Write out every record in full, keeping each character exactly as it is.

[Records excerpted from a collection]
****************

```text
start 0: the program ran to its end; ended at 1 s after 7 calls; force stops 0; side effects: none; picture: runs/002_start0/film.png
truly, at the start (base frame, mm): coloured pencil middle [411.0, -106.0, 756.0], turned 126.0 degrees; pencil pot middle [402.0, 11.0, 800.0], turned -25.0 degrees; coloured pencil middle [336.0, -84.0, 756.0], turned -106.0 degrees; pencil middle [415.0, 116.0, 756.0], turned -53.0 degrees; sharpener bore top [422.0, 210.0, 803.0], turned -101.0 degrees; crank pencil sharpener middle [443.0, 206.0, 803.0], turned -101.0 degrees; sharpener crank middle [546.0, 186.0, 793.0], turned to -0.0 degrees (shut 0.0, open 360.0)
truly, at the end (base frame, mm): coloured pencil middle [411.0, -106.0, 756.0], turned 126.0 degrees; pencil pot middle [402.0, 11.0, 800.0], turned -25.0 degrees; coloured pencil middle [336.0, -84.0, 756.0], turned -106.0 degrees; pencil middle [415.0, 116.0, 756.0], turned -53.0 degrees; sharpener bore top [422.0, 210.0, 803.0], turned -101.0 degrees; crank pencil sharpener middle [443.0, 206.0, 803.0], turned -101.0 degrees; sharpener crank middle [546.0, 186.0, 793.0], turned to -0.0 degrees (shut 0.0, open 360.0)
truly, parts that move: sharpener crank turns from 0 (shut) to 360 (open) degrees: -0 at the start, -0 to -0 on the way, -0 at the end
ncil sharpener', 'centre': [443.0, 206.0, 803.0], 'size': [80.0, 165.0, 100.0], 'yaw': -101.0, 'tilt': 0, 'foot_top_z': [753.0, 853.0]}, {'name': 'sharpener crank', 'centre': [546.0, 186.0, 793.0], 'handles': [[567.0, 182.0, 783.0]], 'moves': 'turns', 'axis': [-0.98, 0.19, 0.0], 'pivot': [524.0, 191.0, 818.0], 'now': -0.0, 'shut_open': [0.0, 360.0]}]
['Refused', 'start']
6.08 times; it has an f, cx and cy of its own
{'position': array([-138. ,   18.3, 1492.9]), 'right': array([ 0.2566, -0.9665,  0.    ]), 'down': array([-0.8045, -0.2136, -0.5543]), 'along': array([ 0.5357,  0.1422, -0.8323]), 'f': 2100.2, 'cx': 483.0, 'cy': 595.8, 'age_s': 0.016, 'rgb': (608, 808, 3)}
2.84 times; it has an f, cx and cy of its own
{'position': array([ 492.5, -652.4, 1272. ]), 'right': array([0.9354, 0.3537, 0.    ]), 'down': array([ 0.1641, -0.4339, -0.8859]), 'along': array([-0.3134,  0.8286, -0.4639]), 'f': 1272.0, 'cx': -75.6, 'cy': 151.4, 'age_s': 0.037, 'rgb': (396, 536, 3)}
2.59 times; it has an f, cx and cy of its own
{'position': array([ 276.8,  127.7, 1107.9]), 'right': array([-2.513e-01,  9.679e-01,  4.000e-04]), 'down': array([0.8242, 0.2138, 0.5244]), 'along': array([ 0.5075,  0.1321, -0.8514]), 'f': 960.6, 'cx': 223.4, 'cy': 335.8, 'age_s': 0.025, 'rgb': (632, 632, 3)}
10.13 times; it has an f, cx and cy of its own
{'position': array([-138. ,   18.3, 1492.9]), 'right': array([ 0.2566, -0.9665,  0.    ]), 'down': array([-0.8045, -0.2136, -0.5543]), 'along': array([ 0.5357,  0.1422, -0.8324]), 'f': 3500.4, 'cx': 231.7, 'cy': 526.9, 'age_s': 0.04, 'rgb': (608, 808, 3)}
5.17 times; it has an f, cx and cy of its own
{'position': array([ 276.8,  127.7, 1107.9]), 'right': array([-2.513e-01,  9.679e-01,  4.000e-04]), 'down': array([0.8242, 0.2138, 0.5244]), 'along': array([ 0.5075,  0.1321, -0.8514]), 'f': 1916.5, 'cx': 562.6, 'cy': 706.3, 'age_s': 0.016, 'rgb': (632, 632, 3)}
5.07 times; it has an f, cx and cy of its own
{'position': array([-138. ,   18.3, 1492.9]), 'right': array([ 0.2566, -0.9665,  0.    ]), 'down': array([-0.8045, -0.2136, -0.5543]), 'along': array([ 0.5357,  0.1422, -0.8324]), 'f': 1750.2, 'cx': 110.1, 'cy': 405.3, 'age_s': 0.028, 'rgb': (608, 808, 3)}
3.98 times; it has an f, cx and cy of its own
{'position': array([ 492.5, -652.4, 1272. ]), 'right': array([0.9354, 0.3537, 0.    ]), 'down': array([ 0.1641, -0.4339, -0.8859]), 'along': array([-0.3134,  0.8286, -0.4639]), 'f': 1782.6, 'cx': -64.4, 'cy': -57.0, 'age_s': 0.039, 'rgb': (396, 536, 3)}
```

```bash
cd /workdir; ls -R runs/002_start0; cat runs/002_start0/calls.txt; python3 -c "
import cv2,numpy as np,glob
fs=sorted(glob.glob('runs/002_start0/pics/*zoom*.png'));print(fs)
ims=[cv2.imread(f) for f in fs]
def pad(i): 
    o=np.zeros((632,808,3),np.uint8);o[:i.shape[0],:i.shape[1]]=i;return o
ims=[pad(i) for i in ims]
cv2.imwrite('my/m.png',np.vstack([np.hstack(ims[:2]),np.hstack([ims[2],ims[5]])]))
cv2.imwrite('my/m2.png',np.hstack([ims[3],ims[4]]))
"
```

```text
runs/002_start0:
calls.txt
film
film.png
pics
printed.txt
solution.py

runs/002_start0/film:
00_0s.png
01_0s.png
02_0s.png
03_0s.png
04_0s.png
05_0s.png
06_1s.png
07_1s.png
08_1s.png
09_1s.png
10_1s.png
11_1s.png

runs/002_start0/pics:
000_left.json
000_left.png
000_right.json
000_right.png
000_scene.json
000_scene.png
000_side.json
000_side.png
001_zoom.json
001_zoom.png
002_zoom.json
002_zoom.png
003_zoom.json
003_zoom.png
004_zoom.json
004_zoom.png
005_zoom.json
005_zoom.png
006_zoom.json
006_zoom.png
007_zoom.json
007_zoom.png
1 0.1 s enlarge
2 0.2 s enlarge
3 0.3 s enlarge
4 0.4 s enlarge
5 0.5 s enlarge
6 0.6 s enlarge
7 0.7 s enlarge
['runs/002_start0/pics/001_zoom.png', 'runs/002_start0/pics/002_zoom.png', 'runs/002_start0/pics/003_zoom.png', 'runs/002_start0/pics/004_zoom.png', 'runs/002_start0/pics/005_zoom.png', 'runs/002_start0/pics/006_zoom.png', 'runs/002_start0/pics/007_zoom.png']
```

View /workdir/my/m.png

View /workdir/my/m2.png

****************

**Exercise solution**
```text
start 0: the program ran to its end; ended at 1 s after 7 calls; force stops 0; side effects: none; picture: runs/002_start0/film.png
truly, at the start (base frame, mm): coloured pencil middle [411.0, -106.0, 756.0], turned 126.0 degrees; pencil pot middle [402.0, 11.0, 800.0], turned -25.0 degrees; coloured pencil middle [336.0, -84.0, 756.0], turned -106.0 degrees; pencil middle [415.0, 116.0, 756.0], turned -53.0 degrees; sharpener bore top [422.0, 210.0, 803.0], turned -101.0 degrees; crank pencil sharpener middle [443.0, 206.0, 803.0], turned -101.0 degrees; sharpener crank middle [546.0, 186.0, 793.0], turned to -0.0 degrees (shut 0.0, open 360.0)
truly, at the end (base frame, mm): coloured pencil middle [411.0, -106.0, 756.0], turned 126.0 degrees; pencil pot middle [402.0, 11.0, 800.0], turned -25.0 degrees; coloured pencil middle [336.0, -84.0, 756.0], turned -106.0 degrees; pencil middle [415.0, 116.0, 756.0], turned -53.0 degrees; sharpener bore top [422.0, 210.0, 803.0], turned -101.0 degrees; crank pencil sharpener middle [443.0, 206.0, 803.0], turned -101.0 degrees; sharpener crank middle [546.0, 186.0, 793.0], turned to -0.0 degrees (shut 0.0, open 360.0)
truly, parts that move: sharpener crank turns from 0 (shut) to 360 (open) degrees: -0 at the start, -0 to -0 on the way, -0 at the end
ncil sharpener', 'centre': [443.0, 206.0, 803.0], 'size': [80.0, 165.0, 100.0], 'yaw': -101.0, 'tilt': 0, 'foot_top_z': [753.0, 853.0]}, {'name': 'sharpener crank', 'centre': [546.0, 186.0, 793.0], 'handles': [[567.0, 182.0, 783.0]], 'moves': 'turns', 'axis': [-0.98, 0.19, 0.0], 'pivot': [524.0, 191.0, 818.0], 'now': -0.0, 'shut_open': [0.0, 360.0]}]
['Refused', 'start']
6.08 times; it has an f, cx and cy of its own
{'position': array([-138. ,   18.3, 1492.9]), 'right': array([ 0.2566, -0.9665,  0.    ]), 'down': array([-0.8045, -0.2136, -0.5543]), 'along': array([ 0.5357,  0.1422, -0.8323]), 'f': 2100.2, 'cx': 483.0, 'cy': 595.8, 'age_s': 0.016, 'rgb': (608, 808, 3)}
2.84 times; it has an f, cx and cy of its own
{'position': array([ 492.5, -652.4, 1272. ]), 'right': array([0.9354, 0.3537, 0.    ]), 'down': array([ 0.1641, -0.4339, -0.8859]), 'along': array([-0.3134,  0.8286, -0.4639]), 'f': 1272.0, 'cx': -75.6, 'cy': 151.4, 'age_s': 0.037, 'rgb': (396, 536, 3)}
2.59 times; it has an f, cx and cy of its own
{'position': array([ 276.8,  127.7, 1107.9]), 'right': array([-2.513e-01,  9.679e-01,  4.000e-04]), 'down': array([0.8242, 0.2138, 0.5244]), 'along': array([ 0.5075,  0.1321, -0.8514]), 'f': 960.6, 'cx': 223.4, 'cy': 335.8, 'age_s': 0.025, 'rgb': (632, 632, 3)}
10.13 times; it has an f, cx and cy of its own
{'position': array([-138. ,   18.3, 1492.9]), 'right': array([ 0.2566, -0.9665,  0.    ]), 'down': array([-0.8045, -0.2136, -0.5543]), 'along': array([ 0.5357,  0.1422, -0.8324]), 'f': 3500.4, 'cx': 231.7, 'cy': 526.9, 'age_s': 0.04, 'rgb': (608, 808, 3)}
5.17 times; it has an f, cx and cy of its own
{'position': array([ 276.8,  127.7, 1107.9]), 'right': array([-2.513e-01,  9.679e-01,  4.000e-04]), 'down': array([0.8242, 0.2138, 0.5244]), 'along': array([ 0.5075,  0.1321, -0.8514]), 'f': 1916.5, 'cx': 562.6, 'cy': 706.3, 'age_s': 0.016, 'rgb': (632, 632, 3)}
5.07 times; it has an f, cx and cy of its own
{'position': array([-138. ,   18.3, 1492.9]), 'right': array([ 0.2566, -0.9665,  0.    ]), 'down': array([-0.8045, -0.2136, -0.5543]), 'along': array([ 0.5357,  0.1422, -0.8324]), 'f': 1750.2, 'cx': 110.1, 'cy': 405.3, 'age_s': 0.028, 'rgb': (608, 808, 3)}
3.98 times; it has an f, cx and cy of its own
{'position': array([ 492.5, -652.4, 1272. ]), 'right': array([0.9354, 0.3537, 0.    ]), 'down': array([ 0.1641, -0.4339, -0.8859]), 'along': array([-0.3134,  0.8286, -0.4639]), 'f': 1782.6, 'cx': -64.4, 'cy': -57.0, 'age_s': 0.039, 'rgb': (396, 536, 3)}
```

```bash
cd /workdir; ls -R runs/002_start0; cat runs/002_start0/calls.txt; python3 -c "
import cv2,numpy as np,glob
fs=sorted(glob.glob('runs/002_start0/pics/*zoom*.png'));print(fs)
ims=[cv2.imread(f) for f in fs]
def pad(i): 
    o=np.zeros((632,808,3),np.uint8);o[:i.shape[0],:i.shape[1]]=i;return o
ims=[pad(i) for i in ims]
cv2.imwrite('my/m.png',np.vstack([np.hstack(ims[:2]),np.hstack([ims[2],ims[5]])]))
cv2.imwrite('my/m2.png',np.hstack([ims[3],ims[4]]))
"
```

```text
runs/002_start0:
calls.txt
film
film.png
pics
printed.txt
solution.py

runs/002_start0/film:
00_0s.png
01_0s.png
02_0s.png
03_0s.png
04_0s.png
05_0s.png
06_1s.png
07_1s.png
08_1s.png
09_1s.png
10_1s.png
11_1s.png

runs/002_start0/pics:
000_left.json
000_left.png
000_right.json
000_right.png
000_scene.json
000_scene.png
000_side.json
000_side.png
001_zoom.json
001_zoom.png
002_zoom.json
002_zoom.png
003_zoom.json
003_zoom.png
004_zoom.json
004_zoom.png
005_zoom.json
005_zoom.png
006_zoom.json
006_zoom.png
007_zoom.json
007_zoom.png
1 0.1 s enlarge
2 0.2 s enlarge
3 0.3 s enlarge
4 0.4 s enlarge
5 0.5 s enlarge
6 0.6 s enlarge
7 0.7 s enlarge
['runs/002_start0/pics/001_zoom.png', 'runs/002_start0/pics/002_zoom.png', 'runs/002_start0/pics/003_zoom.png', 'runs/002_start0/pics/004_zoom.png', 'runs/002_start0/pics/005_zoom.png', 'runs/002_start0/pics/006_zoom.png', 'runs/002_start0/pics/007_zoom.png']
```

View /workdir/my/m.png

View /workdir/my/m2.png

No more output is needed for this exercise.